CINGOLI / Covid-19, la dura battaglia di Lorella e della sua famiglia

Infermiera in pensione, è stata ricoverata lo scorso marzo al “Carlo Urbani” di Jesi insieme ai genitori, sua madre non ce l’ha fatta

CINGOLI, 20 aprile 2021 – Sono stati due mesi duri a Cingoli a causa dei numerosi contagi da Covid-19 che hanno coinvolto la popolazione. Qualcuno è riuscito a guarire, purtroppo altre persone non ce l’hanno fatta. È il caso della famiglia Broglia, molto conosciuta per via di un’attività commerciale nel centro storicoLorella, infermiera in pensione, ci raccontato la dura esperienza sua e dei suoi familiari.

«Pochi giorni dopo il ricovero dei miei genitori – spiega – e dopo tre giorni dalla diagnosi di Covid che ho cercato di curare a casa, il medico dell’Usca ha deciso per il mio trasferimento all’ospedale. Sono così arrivata al pronto soccorso di Jesi in seguito a vari accertamenti, le mie condizioni sono peggiorate: il flusso dell’erogatore dell’ossigeno mi è stato progressivamente aumentato nei tre giorni successivi, quando il medico mi ha detto Signora, dobbiamo mettere il casco”. E’ stato uno dei momenti peggiori, perché sapevo che se con il casco non ci sarebbero stati miglioramenti, sarei stata intubata».

«Sono stati momenti di grande ansia e tensione.

«In me si alternavano speranza e paura – continua Lorella Broglia – fino a quando dopo tre giorni mi hanno detto che l’emogasanalisi era migliorato, così mi hanno tolto il casco, mi hanno rimesso la ventimask e mi hanno trasferito al quarto piano nel reparto Covid-1 (Ex Chirurgia). E’ stato un sollievo vedere un letto dopo 5 giorni di barella! Nei giorni seguenti c’è stato un graduale miglioramento e dopo una settimana mi hanno dimesso». 

In quei giorni per la famiglia Broglia è purtroppo arrivato un grande dolore.

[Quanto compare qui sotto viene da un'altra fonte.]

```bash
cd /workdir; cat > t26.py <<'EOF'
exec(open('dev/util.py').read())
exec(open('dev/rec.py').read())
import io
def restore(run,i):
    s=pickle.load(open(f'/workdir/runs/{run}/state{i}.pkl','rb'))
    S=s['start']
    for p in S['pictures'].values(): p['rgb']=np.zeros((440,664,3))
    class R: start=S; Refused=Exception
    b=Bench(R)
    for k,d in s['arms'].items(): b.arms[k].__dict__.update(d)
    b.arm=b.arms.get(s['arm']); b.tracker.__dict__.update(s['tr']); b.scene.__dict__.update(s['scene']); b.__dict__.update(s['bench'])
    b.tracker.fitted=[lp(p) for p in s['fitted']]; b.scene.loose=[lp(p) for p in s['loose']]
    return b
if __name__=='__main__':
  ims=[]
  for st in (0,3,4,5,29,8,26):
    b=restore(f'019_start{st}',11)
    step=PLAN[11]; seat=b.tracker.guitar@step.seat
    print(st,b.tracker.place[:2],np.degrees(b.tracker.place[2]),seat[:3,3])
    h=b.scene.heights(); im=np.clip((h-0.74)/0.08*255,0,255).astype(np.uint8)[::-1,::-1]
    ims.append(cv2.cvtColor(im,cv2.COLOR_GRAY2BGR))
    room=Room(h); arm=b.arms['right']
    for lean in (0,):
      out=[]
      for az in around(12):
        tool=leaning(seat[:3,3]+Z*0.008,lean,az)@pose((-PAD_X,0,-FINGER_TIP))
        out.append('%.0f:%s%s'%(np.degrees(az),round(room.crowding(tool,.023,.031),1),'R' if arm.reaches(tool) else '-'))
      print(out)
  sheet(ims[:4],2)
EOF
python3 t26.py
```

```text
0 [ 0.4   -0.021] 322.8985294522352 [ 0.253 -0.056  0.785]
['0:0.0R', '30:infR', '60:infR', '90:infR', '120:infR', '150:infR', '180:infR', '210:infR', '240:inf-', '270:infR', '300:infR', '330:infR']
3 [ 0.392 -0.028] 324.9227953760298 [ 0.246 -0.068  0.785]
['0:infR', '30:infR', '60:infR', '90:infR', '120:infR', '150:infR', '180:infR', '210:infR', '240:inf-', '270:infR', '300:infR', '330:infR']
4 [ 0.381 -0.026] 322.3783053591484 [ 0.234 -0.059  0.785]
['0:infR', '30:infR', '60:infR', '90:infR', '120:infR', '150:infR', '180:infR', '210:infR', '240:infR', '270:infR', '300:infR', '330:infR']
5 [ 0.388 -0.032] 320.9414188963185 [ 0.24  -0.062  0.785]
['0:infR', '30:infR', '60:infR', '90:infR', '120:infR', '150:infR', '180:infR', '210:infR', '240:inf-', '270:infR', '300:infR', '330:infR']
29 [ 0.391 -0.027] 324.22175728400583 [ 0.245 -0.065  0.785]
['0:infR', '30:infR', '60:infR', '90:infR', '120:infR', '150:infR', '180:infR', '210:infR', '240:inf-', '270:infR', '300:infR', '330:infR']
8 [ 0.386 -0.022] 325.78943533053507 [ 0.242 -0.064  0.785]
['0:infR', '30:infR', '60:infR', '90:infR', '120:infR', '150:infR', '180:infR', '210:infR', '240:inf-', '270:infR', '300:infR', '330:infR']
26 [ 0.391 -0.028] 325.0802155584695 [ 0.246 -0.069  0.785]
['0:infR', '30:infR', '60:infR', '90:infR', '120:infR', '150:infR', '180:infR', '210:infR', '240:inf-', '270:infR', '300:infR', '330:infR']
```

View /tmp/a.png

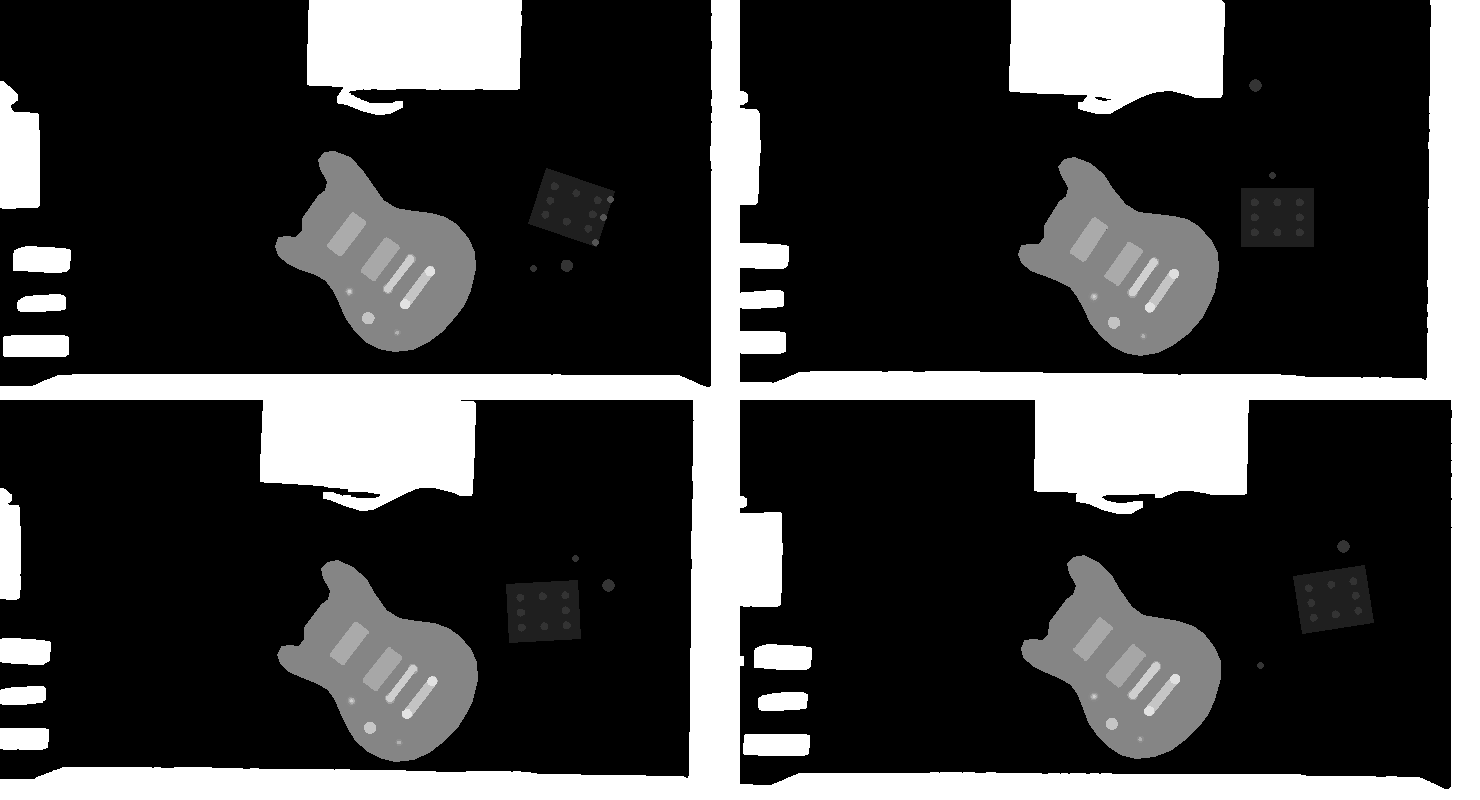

«Io sono stata fortunata – racconta Lorella – per essere tornata a casa, mentre mia madre non ce l’ha fatta e si è dovuta arrendere al covid mentre mio padre è ancora in ospedale».

Sua madre, Maria Luisa Sbergamo, per tutti Marisa, è deceduta il 13 marzo a 83 anniera molto conosciuta a Cingoli per la sua attività di animatrice parrocchiale. Suo padre Vincenzo Broglia, originario di Villa Potenza di Macerata, è titolare di un negozio di tessuti in via Ferri, nei pressi di Porta Piana. 

«Non finirò mai di ringraziare – spiega Lorella – tutto il personale del pronto soccorso e del reparto Covid del quarto piano ex chirurgia dell’ospedale “Carlo Urbani” di Jesi, medici, infermieri, Oss e addetti alle pulizie, per la professionalità, l’empatia e l’attenzione con le quali svolgono il proprio lavoro anche a fine turno, nonostante siano stanchi e stressati anche dal fatto che per 8 ore indossano i vari dispositivi di protezione (e c’è chi si lamenta per portare la mascherina per mezz’ora). Sono sempre disponibili d attenti ai bisogni di noi pazienti, sempre pronti a tranquillizzarci, sostenerci, dandoci la voglia di lottare e vincere la malattia».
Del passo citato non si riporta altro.